Which is the more loving action: to correct, rebuke, encourage, restore and instruct, or to accept, avoid, ignore, allow and excuse? Is it loving to leave someone in the trap of the devil?
We are living in a time when people do not like correction, and don’t appreciate a rebuke. This time is predicted in Scripture, again in II Timothy, in chapter 3: “1But mark this: There will be terrible times in the last days. 2People will be lovers of themselves, lovers of money, boastful, proud, abusive, disobedient to their parents, ungrateful, unholy, 3without love, unforgiving, slanderous, without self-control, brutal, not lovers of the good, 4treacherous, rash, conceited, lovers of pleasure rather than lovers of God— 5having a form of godliness but denying its power. Have nothing to do with them. 6They are the kind who worm their way into homes and gain control over weak-willed women, who are loaded down with sins and are swayed by all kinds of evil desires, 7always learning but never able to acknowledge the truth” (NIV, italics added for emphasis). That kind of talk is often called “being judgmental.” I contend, however, that it is not judgmental to recognize the presence of evil or the enemy’s deception. What is judgmental is to equate someone’s nature to the presence of the enemy’s lies in them.

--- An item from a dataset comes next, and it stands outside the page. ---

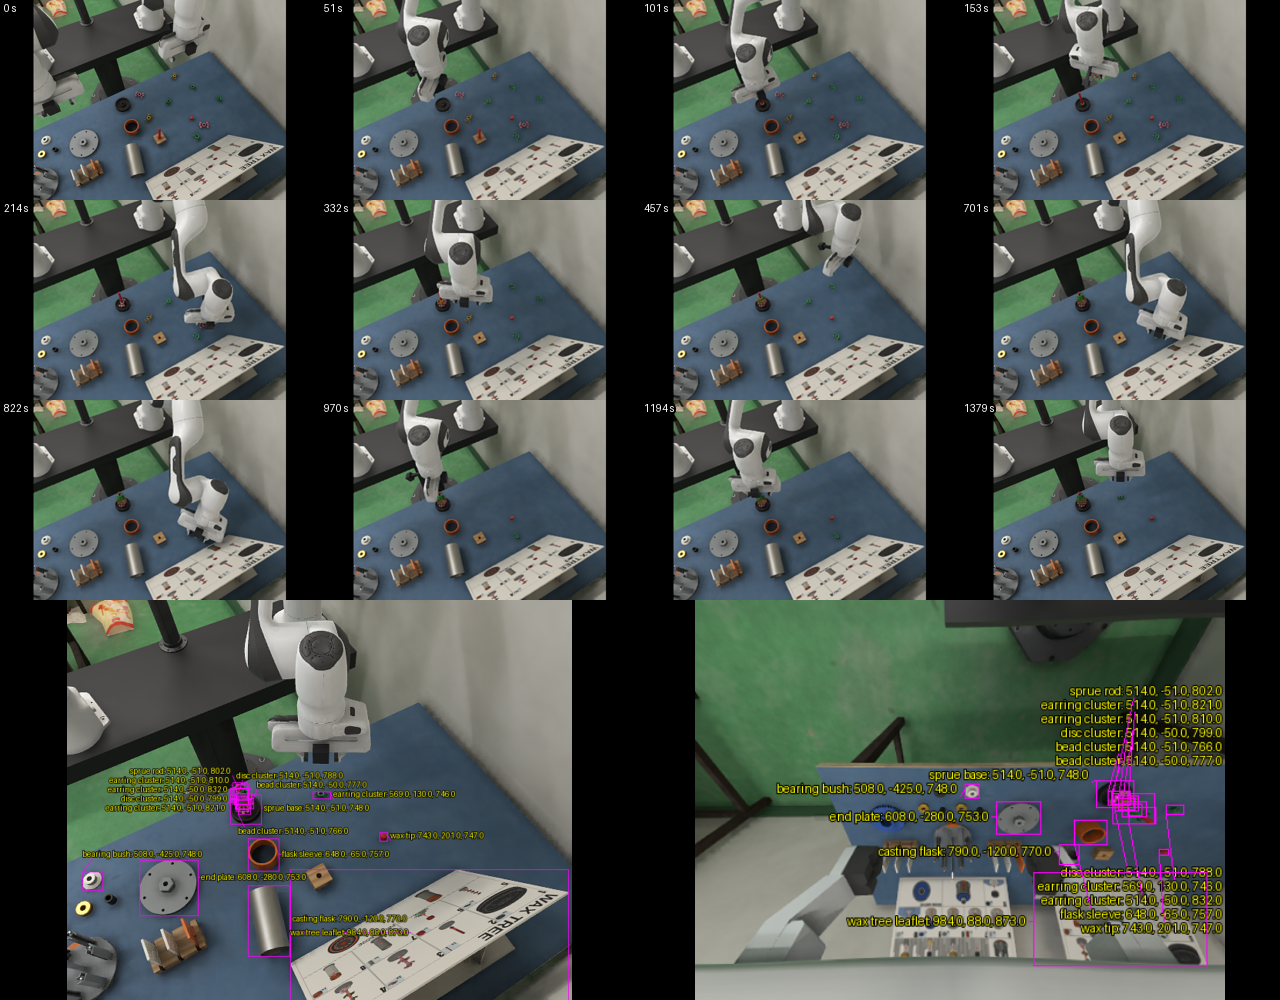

In other words, if I decide a person is a “bad” person, I am judging, and acting in the place of Jesus, Who is the judge of the living and the dead. However, if I recognize that a person’s behavior is “bad” or “sin” and I confront and correct the behavior, and rebuke the enemy, I am using the discernment the Holy Spirit has provided, and I am loving that person enough to partner with God in the hope God will help them get out of the deception. A diamond covered in coal is still a diamond; you just can’t see it for the blackness around it, and as a result the beauty of the diamond is lost, unless the coal can be chipped away. It is love to stand with God against the enemy’s schemes, on behalf of the one you love, to help point out the coal.
A question I must ask myself is: do I love that person enough to risk their rejection, or is their acceptance of me more important to me than their best interest, maybe even their soul? For in correcting a brother, there is always the possibility of rejection, and the rejection of the correction may take the form of a rejection of me, particularly if that person is in the middle of an enemy deception. Jesus demonstrated selfless love in every area – with the prostitutes and tax collectors, and with the Pharisees and teachers of the law; with Peter and with Paul. His confrontation and correction was just as much His love as was the cross.
Proverbs 10:17 He who heeds discipline shows the way to life, but whoever ignores correction leads others astray.